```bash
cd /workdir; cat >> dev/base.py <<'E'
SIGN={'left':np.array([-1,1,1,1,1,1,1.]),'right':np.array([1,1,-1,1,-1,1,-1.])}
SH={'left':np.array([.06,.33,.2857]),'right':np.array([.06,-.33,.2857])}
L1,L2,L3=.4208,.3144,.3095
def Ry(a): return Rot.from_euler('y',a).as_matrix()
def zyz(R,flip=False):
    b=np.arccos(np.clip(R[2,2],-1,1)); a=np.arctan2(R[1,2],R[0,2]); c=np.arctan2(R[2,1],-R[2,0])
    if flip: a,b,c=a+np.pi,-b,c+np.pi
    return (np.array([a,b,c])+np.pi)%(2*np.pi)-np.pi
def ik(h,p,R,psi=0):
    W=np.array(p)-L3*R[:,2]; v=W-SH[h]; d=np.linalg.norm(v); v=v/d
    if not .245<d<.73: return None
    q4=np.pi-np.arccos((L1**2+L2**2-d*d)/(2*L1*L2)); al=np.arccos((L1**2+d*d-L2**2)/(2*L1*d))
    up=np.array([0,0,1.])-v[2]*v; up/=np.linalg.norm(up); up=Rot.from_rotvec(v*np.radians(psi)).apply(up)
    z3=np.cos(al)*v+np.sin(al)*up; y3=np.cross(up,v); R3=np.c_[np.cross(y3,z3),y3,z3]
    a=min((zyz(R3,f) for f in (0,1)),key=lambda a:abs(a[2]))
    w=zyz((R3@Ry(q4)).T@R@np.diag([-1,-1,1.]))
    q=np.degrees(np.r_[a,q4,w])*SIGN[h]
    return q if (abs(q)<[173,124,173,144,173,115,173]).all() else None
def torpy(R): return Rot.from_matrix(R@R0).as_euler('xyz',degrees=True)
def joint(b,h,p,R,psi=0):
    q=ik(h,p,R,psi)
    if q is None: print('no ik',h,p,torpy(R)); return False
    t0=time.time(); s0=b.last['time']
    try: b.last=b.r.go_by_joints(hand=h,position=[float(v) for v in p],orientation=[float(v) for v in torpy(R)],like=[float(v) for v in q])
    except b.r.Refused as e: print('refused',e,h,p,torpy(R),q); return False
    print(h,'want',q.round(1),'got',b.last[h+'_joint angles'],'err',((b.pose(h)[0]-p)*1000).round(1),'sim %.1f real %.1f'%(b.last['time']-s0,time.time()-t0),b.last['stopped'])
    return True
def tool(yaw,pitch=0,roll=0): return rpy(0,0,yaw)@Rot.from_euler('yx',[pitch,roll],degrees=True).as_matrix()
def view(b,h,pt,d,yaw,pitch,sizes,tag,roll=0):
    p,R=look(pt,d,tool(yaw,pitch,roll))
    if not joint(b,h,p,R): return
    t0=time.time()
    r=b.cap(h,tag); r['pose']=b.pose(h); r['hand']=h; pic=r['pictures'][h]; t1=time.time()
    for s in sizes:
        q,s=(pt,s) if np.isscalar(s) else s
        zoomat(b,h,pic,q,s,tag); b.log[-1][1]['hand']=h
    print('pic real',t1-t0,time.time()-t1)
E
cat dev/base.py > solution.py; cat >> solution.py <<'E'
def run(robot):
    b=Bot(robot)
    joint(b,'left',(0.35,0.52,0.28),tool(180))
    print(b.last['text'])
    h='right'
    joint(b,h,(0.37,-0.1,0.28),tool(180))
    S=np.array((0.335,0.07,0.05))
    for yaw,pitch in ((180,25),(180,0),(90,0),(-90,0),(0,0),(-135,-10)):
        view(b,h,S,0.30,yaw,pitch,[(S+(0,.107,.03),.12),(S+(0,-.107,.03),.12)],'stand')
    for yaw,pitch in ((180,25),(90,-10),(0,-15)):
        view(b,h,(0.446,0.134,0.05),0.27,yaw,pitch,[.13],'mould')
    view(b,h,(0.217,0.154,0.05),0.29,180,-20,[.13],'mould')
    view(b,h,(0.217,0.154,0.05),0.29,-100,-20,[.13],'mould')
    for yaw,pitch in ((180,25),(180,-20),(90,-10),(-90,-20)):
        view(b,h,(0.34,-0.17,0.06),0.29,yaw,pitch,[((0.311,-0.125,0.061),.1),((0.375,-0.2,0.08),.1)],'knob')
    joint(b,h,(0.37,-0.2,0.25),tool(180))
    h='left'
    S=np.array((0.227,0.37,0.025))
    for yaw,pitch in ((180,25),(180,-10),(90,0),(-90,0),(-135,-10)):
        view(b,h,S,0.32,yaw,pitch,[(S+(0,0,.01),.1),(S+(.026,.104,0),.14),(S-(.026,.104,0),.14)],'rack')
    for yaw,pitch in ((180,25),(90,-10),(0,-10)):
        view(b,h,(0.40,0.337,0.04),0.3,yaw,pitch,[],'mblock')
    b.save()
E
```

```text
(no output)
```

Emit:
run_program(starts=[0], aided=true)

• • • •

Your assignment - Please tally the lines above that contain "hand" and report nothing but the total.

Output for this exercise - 3